Par un arrêté du 29 mai 2026, le maire de la ville de Besançon a interdit l’occupation de manière prolongée en station debout, assise ou allongée des voies publiques par des individus seuls ou des regroupements de personnes, que cette occupation soit accompagnée ou non de sollicitations à l'égard des passants, lorsque celle-ci est de nature à entraver la libre circulation des personnes, à porter atteinte à la sécurité publique, à la salubrité publique, notamment lorsqu’elle s'accompagne de nuisances sonores.

Cette interdiction est prévue pour s’appliquer du 1er juin au 15 octobre 2026 de 10 heures à 20 heures et sur les périmètres suivants :

- Grande Rue, la partie comprise entre le Pont Battant et la Rue de la Préfecture dont les Places Pasteur et du 8 septembre - Place Granvelle Grande Rue, la partie comprise entre le Pont Battant et la Rue de la Préfecture dont les Places Pasteur et du 8 septembre,

- Place Granvelle,

- Rue des Granges, de la Place de la Révolution à la place Jean Cornet,

- Rue Battant,

- Rue de la Madeleine,

- Square Bouchot,

- Rue Champrond,

- Square Saint-Amour,

- Zone commerciale de Chateaufarine,

- Passage Pierre Adrien Paris, entrée des Halles Beaux Arts.

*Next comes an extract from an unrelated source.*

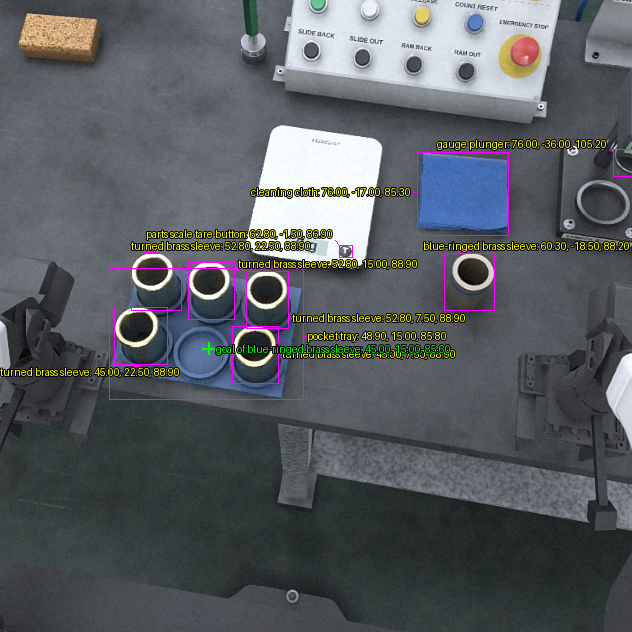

La juge des référés a été saisie selon une procédure d’urgence à la fois par la fédération des acteurs de la solidarité et la fédération des acteurs de la solidarité Bourgogne Franche-Comté et par une personne domiciliée au CCAS de Besançon et des élus de l’opposition municipale.

La juge des référés du tribunal a considéré que le maire de Besançon avait démontré non seulement la réalité des troubles à l’ordre public générés par des individus occupant de manière prolongée l’espace public en s’appuyant notamment sur des extraits de mains courantes et de registres d’interventions des forces de l’ordre mais aussi que la mesure d’interdiction était proportionnée car limitée dans le temps et circonscrite à certains secteurs de la ville.

Cette interdiction pourra donc s’appliquer jusqu’à ce que le tribunal statue de manière définitive sur sa légalité.